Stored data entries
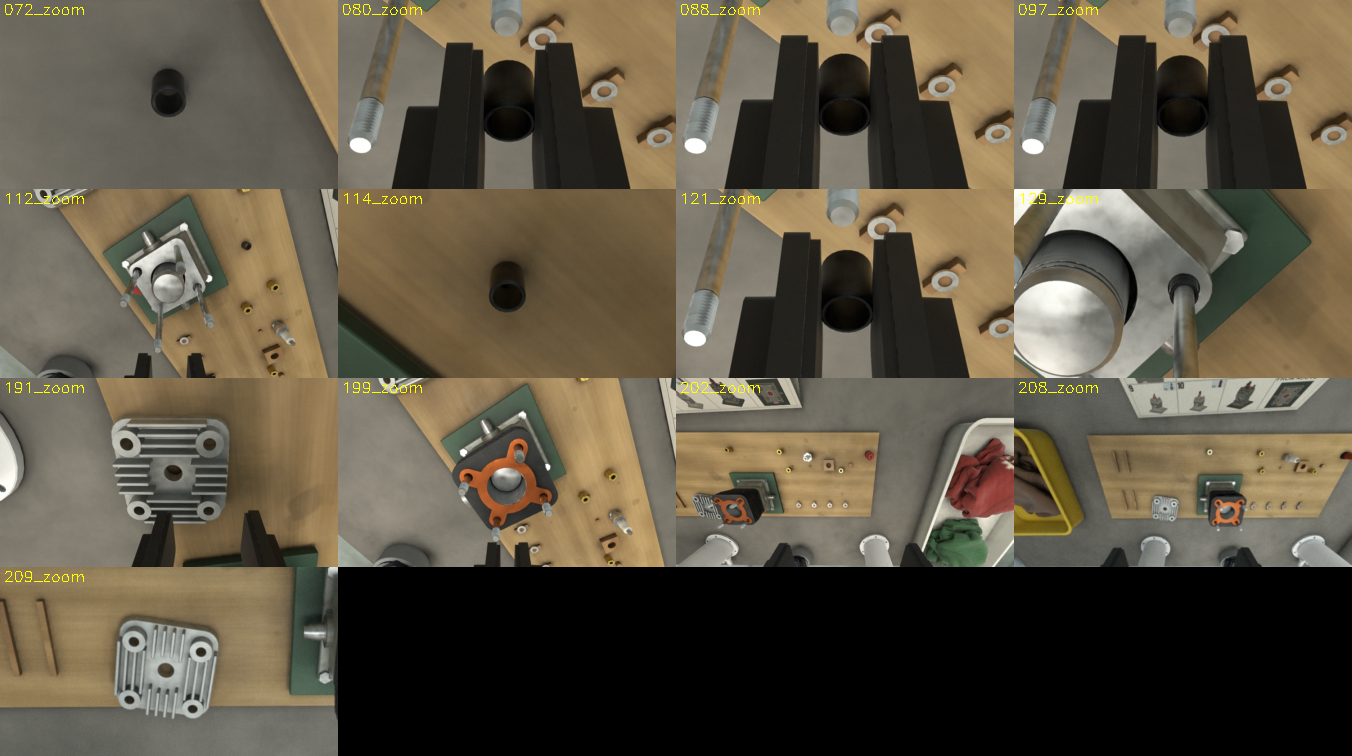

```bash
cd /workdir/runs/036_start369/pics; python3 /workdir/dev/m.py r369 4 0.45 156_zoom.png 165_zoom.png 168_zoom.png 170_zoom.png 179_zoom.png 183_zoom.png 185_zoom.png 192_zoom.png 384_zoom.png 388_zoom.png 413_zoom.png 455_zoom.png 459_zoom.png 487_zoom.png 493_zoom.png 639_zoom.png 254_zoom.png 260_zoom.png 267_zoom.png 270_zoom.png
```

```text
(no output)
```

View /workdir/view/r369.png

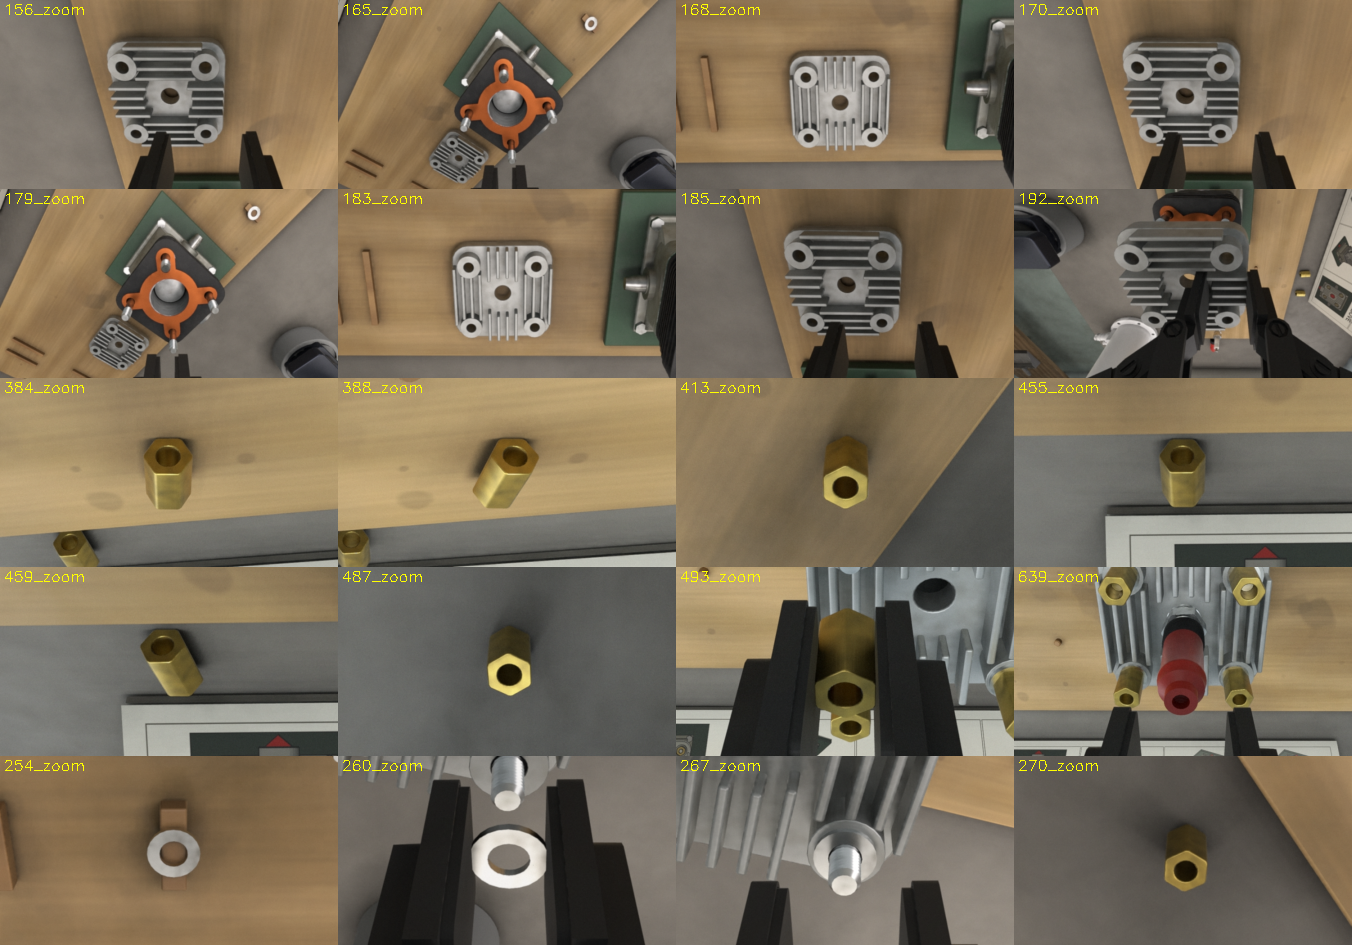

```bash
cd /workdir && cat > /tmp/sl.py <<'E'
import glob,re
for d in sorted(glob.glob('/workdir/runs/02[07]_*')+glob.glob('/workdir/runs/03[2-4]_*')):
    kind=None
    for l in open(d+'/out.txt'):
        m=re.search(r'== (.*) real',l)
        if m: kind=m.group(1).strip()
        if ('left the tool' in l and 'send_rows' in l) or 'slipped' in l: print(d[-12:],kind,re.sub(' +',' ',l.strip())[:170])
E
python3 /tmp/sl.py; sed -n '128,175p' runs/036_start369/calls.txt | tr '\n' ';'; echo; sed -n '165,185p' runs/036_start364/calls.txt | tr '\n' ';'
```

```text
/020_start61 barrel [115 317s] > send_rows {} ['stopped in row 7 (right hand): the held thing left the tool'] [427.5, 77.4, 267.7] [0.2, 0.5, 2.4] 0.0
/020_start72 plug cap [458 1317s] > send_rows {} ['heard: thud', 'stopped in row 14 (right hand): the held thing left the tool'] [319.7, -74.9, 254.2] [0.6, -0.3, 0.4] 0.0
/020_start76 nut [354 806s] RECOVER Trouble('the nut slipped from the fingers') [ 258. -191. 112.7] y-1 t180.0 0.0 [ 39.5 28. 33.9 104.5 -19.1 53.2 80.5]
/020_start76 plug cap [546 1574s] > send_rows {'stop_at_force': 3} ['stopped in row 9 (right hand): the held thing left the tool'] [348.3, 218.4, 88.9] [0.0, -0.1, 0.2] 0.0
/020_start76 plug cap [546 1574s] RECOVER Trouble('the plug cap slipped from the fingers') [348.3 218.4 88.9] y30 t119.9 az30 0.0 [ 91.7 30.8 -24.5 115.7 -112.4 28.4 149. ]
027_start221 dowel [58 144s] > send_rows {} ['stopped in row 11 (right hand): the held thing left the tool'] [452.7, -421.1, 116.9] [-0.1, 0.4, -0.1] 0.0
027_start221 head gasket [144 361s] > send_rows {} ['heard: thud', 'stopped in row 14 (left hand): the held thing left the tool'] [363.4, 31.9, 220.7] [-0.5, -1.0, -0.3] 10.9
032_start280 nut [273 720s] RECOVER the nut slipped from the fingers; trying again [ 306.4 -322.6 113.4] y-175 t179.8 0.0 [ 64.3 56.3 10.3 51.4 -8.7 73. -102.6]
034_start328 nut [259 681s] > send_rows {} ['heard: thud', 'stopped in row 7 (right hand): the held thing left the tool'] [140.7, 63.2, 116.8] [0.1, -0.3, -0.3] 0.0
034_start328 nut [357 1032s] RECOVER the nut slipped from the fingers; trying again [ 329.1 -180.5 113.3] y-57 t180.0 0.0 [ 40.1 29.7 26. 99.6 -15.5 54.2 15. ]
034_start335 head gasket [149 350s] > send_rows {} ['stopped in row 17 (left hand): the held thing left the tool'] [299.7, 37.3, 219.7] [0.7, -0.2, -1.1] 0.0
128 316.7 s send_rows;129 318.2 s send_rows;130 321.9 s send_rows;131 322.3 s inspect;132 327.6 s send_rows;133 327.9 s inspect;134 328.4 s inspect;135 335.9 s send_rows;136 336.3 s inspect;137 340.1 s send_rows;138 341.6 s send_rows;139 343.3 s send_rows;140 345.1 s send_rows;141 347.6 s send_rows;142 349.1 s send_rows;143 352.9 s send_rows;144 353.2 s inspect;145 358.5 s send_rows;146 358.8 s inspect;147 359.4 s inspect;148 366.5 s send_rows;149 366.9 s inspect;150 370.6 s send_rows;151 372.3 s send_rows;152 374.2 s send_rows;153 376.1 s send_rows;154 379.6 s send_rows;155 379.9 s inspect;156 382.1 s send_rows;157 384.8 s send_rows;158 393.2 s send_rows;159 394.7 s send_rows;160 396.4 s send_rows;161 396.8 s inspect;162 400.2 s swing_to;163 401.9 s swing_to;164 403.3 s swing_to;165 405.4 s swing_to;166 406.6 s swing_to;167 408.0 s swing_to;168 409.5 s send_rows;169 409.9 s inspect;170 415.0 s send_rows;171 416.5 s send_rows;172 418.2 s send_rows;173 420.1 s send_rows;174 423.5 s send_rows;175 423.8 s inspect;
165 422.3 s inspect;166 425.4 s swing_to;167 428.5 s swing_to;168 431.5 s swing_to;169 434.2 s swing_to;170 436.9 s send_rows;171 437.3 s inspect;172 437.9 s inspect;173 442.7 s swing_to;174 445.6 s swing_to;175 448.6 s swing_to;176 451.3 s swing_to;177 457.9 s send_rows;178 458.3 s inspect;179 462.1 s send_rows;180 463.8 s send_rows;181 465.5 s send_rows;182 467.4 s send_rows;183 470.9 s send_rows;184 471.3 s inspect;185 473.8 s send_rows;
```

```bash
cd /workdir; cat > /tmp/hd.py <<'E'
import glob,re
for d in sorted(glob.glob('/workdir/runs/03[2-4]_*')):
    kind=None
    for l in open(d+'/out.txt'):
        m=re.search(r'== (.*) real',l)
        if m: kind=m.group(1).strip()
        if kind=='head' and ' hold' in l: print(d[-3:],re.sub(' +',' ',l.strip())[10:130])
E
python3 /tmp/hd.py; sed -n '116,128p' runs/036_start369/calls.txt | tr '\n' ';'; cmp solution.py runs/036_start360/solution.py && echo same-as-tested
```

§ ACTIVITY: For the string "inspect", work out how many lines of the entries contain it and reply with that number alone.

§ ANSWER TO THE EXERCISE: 2